22 Avril 2019

Congo-Kinshasa: Confusion autour de l'élection du bureau définitif/Assemblée nationale - C'est mal parti

H.T. Lokondo : « le FCC a peur de ma candidature »

L'élection du bureau définitif de l'Assemblée nationale est entourée d'une grande confusion. Rien ne prouve que la date du 23 avril 2019 prévue pour cette élection soit maintenue. Outre l'opposition qui a décidé de boycotter ce scrutin, la majorité parlementaire ne parvient pas non plus à se mettre d'accord sur le ticket à aligner à la présidence de la chambre basse du Parlement. La candidature surprise de Henri-Thomas Lokondo au perchoir, à côté de celle de Jeannine Mabunda présentée par le FCC, semble avoir brouillé les cartes. On est donc en face du premier couac de cette mandature, avec d'un côté, un FCC triomphaliste qui veut tout rafler, et de l'autre côté, une opposition qui tient à faire entendre sa voix. C'est mal parti !

L'élection du bureau définitif de l'Assemblée nationale devrait encore se faire attendre. Samedi dernier, la plénière censée servir en même temps de présentation de candidats aux sept postes du bureau définitif de la chambre basse du Parlement s'est terminée dans la confusion. A la base, une motion incidentielle de Lambert Mende, député de la majorité parlementaire, qui a voulu tout remettre en cause. En réalité, le FCC peine à se remettre de la candidature rebelle d'Henri-Thomas Lokondo à la présidence de l'Assemblée nationale face à la candidate désignée Jeannine Mabunda.
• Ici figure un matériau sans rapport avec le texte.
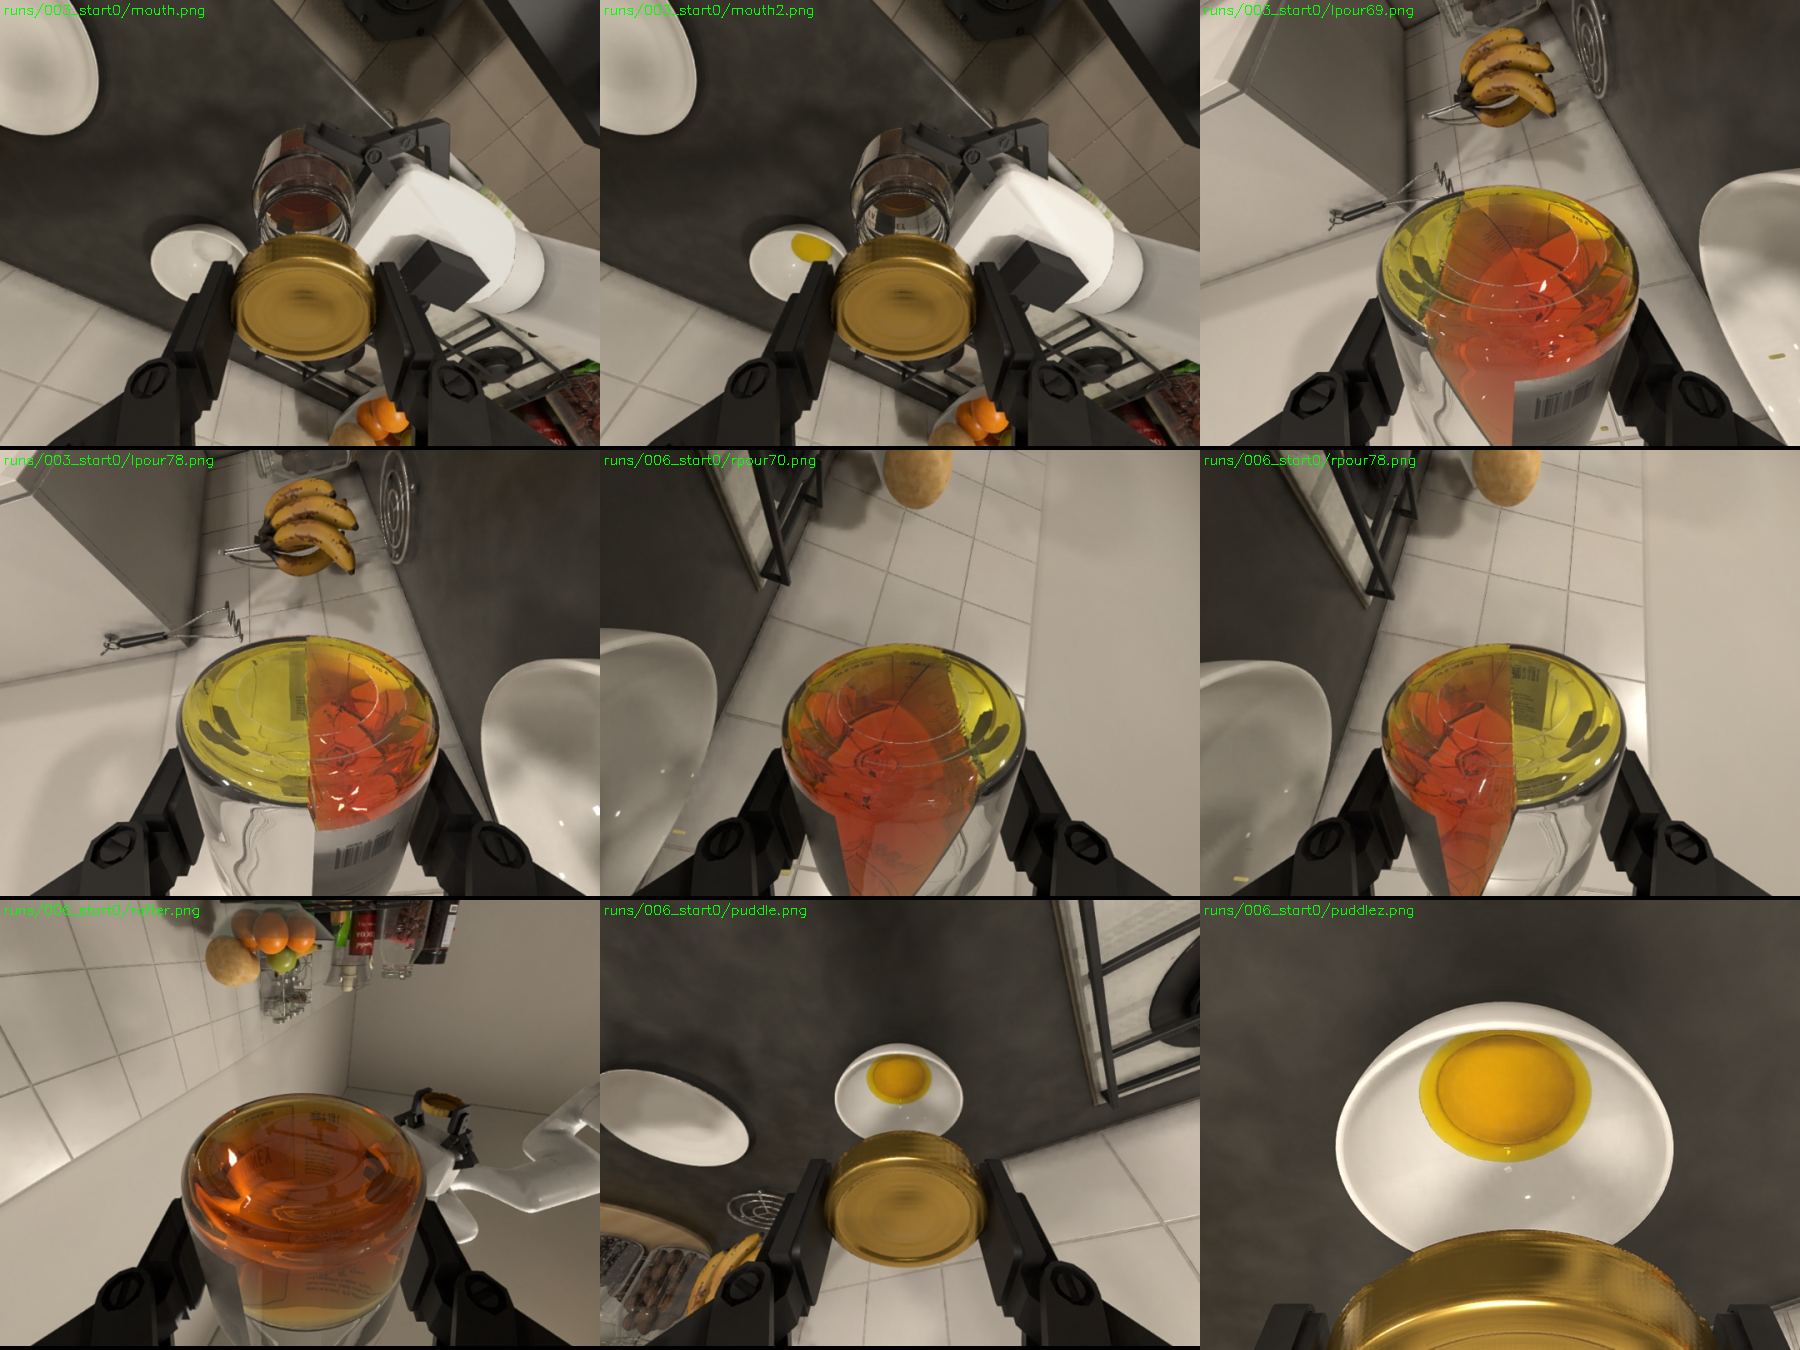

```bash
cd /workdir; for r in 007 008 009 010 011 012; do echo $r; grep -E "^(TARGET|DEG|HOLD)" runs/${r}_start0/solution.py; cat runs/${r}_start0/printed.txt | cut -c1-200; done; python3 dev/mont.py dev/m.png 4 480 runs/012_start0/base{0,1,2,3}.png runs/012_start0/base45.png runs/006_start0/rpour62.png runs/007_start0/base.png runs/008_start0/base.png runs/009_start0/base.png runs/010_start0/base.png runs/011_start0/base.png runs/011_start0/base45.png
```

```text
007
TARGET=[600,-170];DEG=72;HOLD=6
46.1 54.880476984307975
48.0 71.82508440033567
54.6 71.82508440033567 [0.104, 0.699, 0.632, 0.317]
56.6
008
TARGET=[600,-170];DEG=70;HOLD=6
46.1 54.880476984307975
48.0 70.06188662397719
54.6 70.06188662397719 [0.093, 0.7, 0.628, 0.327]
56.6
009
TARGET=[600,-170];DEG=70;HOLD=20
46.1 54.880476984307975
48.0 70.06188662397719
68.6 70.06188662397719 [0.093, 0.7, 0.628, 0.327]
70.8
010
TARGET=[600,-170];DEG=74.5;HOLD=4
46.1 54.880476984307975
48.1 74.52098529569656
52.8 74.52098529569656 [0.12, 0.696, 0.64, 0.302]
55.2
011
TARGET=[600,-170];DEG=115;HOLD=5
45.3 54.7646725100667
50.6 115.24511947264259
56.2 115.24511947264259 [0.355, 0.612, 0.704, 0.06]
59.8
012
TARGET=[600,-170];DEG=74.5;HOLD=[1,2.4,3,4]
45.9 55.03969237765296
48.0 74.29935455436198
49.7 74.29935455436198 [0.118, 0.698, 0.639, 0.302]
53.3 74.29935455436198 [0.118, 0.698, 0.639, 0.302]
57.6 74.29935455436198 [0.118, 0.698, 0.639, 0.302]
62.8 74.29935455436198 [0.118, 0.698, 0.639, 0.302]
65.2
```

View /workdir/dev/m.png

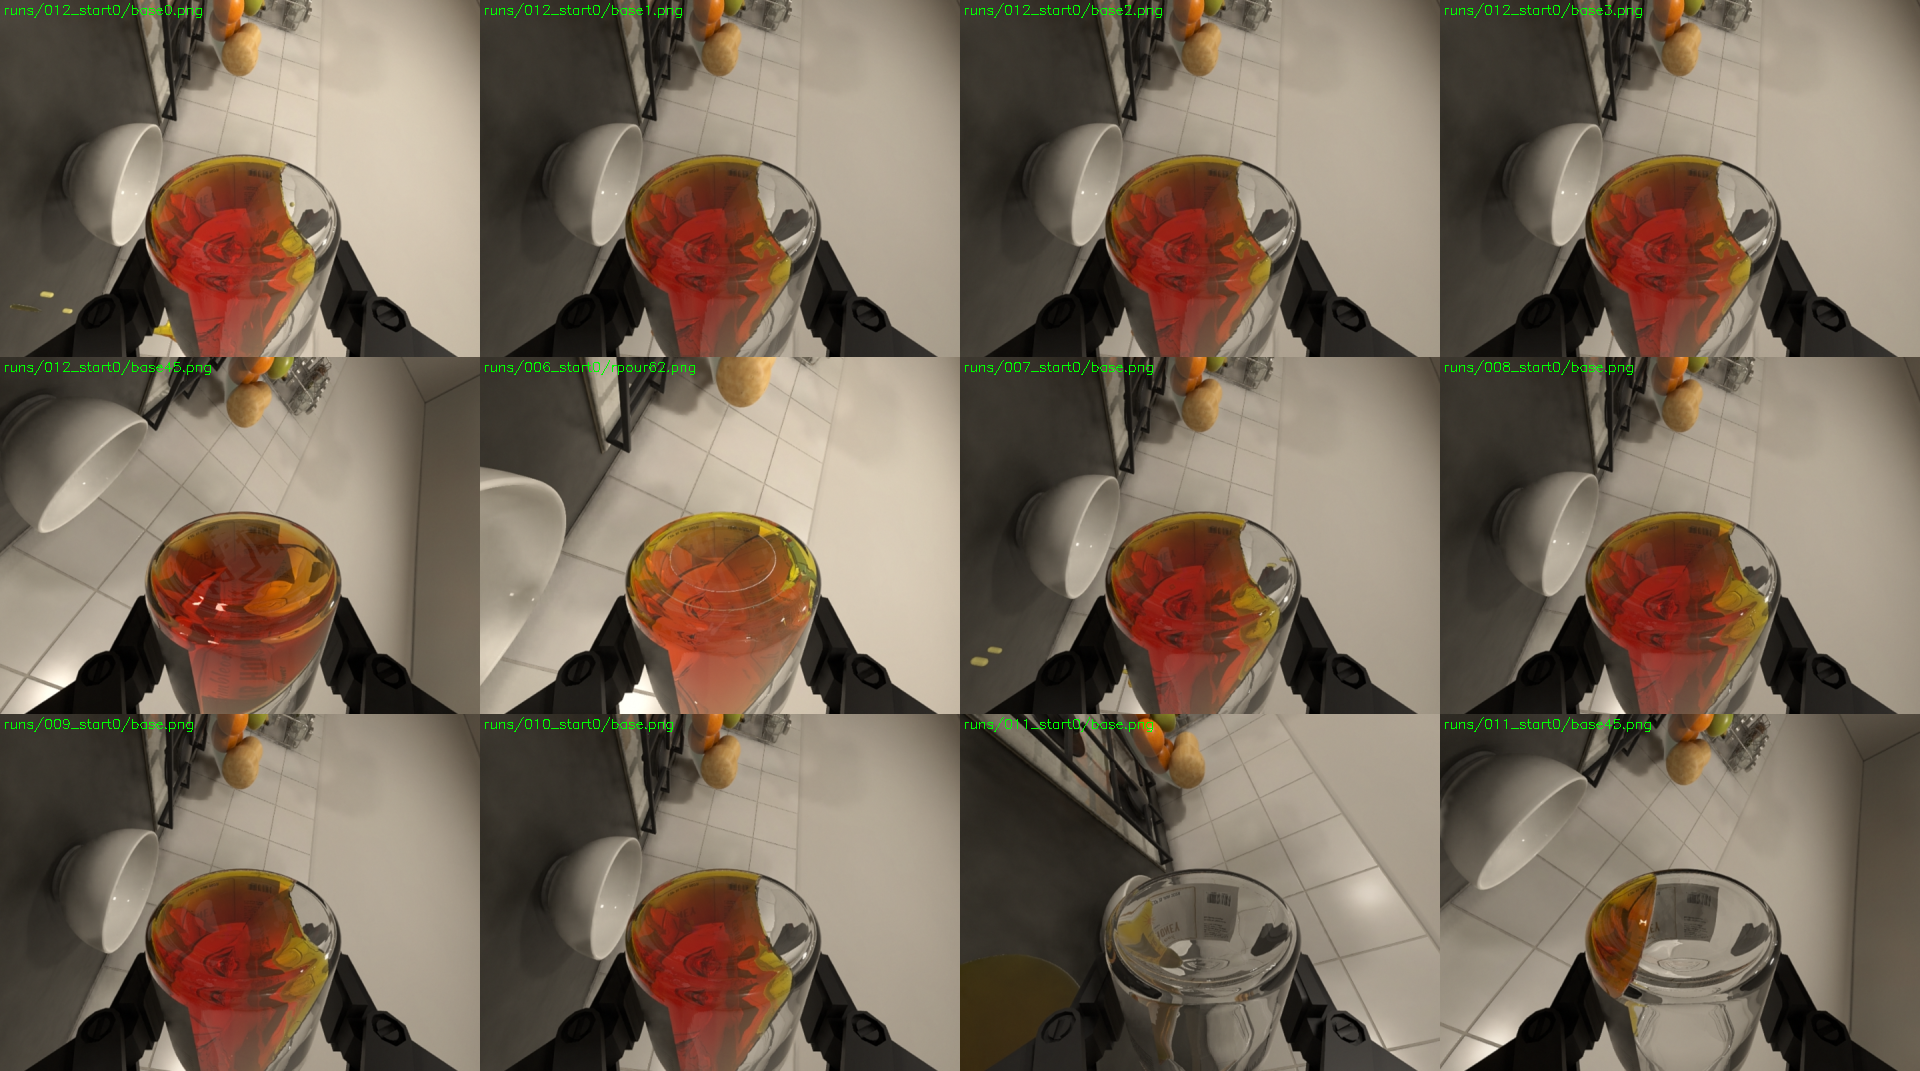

Le Palu et Alliés, le regroupement politique dont est issu Lokondo, a tenté de contrecarrer cette candidature, sans jamais y parvenir. C'est maintenant le FCC qui a décidé de prendre le relai, en envoyant au front l'un de ses lieutenants, en l'occurrence Lambert Mende.

Y aura-t-il finalement élection du bureau définitif de l'Assemblée nationale ce 23 avril 2019 comme prévu ? Au regard des informations en provenance de l'Assemblée nationale, ça devient de moins en moins probable. Un report n'est donc plus exclu. Car, au-delà de la candidature de Lokondo qui secoue sérieusement le FCC, il y a également cette volte-face de l'opposition parlementaire qui a décidé de boycotter ce scrutin, en signe de protestation contre l'option levée par la majorité parlementaire (FCC, UDPS et UNC) de s'approprier six postes sur les sept prévus, ne laissant finalement à l'opposition que le seul poste de rapporteur adjoint.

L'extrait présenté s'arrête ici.